Lebih tepatnya seperti ibu. Dengan kasih sayang, mereka akan menerima anaknya
yang pulang meskipun ia gagal di perantauan. Apalagi kalau anak itu berhasil.
Kini warga Solo dan Jakarta
secara umum, utamanya orang-orang pinggiran, bangga kepada Joko Widodo
(Jokowi). Menurut hasil penghitungan cepat, pasangan Jokowi-Basuki Tjahaja
Purnama (Ahok) menang dalam Pilkada DKI Jakarta.

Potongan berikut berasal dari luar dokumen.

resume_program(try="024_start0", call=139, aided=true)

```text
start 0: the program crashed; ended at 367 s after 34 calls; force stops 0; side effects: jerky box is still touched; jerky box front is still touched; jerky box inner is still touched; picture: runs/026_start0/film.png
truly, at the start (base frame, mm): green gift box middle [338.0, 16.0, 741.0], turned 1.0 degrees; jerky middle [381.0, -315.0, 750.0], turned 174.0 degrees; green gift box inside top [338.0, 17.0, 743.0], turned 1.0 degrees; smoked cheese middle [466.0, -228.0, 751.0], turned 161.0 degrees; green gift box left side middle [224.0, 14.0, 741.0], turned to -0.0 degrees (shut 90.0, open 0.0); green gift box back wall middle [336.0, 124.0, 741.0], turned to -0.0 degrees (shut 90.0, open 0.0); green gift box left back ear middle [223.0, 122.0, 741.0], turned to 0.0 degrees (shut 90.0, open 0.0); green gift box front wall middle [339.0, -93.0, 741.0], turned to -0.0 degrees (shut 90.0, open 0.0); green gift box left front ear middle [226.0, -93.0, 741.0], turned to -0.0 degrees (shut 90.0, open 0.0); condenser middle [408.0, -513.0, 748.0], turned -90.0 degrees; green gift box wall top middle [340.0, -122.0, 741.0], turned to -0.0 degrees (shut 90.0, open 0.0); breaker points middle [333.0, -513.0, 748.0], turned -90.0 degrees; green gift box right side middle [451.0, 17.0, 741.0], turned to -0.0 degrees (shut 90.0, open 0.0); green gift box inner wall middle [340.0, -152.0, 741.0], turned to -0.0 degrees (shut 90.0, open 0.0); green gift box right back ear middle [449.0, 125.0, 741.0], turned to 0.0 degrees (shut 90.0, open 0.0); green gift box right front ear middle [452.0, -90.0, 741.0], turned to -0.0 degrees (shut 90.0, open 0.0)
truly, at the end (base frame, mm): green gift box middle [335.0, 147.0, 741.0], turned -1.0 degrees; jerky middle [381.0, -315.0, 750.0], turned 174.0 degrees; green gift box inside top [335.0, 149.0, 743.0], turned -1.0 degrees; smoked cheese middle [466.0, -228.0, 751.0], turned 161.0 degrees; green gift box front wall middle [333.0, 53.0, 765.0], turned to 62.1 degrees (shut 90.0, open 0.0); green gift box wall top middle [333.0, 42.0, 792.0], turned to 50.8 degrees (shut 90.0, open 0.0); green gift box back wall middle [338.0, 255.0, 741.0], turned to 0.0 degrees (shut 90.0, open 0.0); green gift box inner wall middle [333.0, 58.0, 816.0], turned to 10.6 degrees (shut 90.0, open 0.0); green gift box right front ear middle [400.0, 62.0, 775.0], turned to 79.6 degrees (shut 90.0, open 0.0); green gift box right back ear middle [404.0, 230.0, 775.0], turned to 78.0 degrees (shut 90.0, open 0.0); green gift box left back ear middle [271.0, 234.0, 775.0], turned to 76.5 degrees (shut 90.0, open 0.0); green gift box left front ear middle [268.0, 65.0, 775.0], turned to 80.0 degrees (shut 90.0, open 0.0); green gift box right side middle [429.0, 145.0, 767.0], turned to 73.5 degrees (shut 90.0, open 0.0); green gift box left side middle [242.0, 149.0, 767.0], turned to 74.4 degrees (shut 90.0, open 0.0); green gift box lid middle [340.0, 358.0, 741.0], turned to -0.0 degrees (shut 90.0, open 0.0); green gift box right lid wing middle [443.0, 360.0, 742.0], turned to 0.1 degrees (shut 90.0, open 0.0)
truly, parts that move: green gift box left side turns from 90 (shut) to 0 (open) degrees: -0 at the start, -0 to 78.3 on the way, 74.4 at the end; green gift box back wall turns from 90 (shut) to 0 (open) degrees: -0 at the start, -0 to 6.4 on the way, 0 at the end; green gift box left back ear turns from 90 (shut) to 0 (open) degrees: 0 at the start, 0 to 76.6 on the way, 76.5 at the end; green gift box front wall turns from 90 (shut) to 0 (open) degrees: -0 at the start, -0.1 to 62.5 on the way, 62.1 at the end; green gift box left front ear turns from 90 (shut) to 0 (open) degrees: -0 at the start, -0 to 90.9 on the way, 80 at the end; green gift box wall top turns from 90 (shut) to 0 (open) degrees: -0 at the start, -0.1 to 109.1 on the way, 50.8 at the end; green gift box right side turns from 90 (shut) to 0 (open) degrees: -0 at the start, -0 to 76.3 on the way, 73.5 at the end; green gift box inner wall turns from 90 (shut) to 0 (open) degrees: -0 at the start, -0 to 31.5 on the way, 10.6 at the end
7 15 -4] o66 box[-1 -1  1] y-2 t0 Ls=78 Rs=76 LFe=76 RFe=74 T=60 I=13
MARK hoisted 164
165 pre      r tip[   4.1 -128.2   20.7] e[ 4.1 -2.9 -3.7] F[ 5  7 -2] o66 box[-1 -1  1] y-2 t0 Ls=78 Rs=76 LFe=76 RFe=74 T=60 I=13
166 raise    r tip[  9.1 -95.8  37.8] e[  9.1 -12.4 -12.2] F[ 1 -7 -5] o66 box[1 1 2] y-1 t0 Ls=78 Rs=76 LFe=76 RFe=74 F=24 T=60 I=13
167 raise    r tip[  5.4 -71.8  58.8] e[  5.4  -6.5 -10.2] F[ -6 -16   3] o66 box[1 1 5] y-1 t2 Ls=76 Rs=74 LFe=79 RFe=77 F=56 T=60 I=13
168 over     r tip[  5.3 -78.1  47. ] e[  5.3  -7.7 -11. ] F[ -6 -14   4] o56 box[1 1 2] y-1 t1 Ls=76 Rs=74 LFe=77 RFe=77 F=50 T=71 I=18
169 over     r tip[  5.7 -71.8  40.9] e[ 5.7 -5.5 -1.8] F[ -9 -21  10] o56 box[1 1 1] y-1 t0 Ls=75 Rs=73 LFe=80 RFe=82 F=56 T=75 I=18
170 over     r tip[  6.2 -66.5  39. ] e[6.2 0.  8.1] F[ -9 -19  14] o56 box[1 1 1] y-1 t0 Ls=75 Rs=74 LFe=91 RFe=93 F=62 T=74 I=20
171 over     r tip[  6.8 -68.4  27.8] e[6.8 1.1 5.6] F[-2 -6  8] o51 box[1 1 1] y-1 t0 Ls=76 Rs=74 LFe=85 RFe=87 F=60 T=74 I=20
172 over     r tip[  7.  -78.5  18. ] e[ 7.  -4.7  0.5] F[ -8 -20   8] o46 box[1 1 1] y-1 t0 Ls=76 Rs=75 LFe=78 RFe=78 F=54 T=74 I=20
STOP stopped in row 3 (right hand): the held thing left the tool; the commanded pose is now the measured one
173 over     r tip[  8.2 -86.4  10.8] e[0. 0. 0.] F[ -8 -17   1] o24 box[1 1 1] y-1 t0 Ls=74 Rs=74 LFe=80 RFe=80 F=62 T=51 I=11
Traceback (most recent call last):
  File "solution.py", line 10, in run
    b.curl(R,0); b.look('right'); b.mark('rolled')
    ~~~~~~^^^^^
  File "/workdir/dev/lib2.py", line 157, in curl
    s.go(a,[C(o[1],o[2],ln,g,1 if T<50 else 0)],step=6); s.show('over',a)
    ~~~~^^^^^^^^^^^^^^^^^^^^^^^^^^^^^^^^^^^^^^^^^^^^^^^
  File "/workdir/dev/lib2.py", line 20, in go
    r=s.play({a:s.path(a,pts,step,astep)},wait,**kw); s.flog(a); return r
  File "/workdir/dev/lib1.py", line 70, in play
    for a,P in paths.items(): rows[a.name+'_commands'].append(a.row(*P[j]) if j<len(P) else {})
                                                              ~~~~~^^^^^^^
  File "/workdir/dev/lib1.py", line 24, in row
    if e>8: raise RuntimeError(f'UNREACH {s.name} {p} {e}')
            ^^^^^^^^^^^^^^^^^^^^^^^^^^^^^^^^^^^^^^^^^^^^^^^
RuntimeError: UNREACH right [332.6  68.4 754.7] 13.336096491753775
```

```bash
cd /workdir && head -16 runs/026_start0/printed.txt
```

Saya teringat kata-kata
seorang bapak, yang duduk di sebelah penulis, ketika kami makan gulai kambing
di Pasar Klewer, Solo. Katanya, ”Jokowi
niku temen, tekun, tekan (bersungguh-sungguh, tekun, maka pasti berhasil).”
Ketika Alex Noerdin kalah
dalam kontestasi putaran pertama dan kembali ke Sumatera Selatan, tukang servis
jam langganan saya yang asli wong kito
malah senang. Ia percaya, tugas hidup Pak Alex masih harus membangun Sumatera
Selatan. Untuk membuktikan ”kebenaran kecil” tersebut, minggu lalu, penulis ke
Palembang. Ternyata rakyat memang seperti ibu. Mereka tetap menerima Alex
Noerdin apa adanya.
Tiga Sawah
Kemenangan Jokowi-Ahok
adalah cermin dari realitas politik Indonesia saat ini. Intinya, masyarakat
sebagai pemilik sejati Republik kini menginginkan perubahan. Sudah lama mereka
merasa dikhianati para pemimpinnya. Bukan perasaan aman yang mereka dapatkan,
melainkan kecemasan. Bukan air bersih, kesehatan, dan pendidikan berkualitas
serta terjangkau yang mereka peroleh, melainkan birokrasi korup. Pendeknya,
semua bermuara pada pembiaran. Rakyat seperti dilepas sendirian.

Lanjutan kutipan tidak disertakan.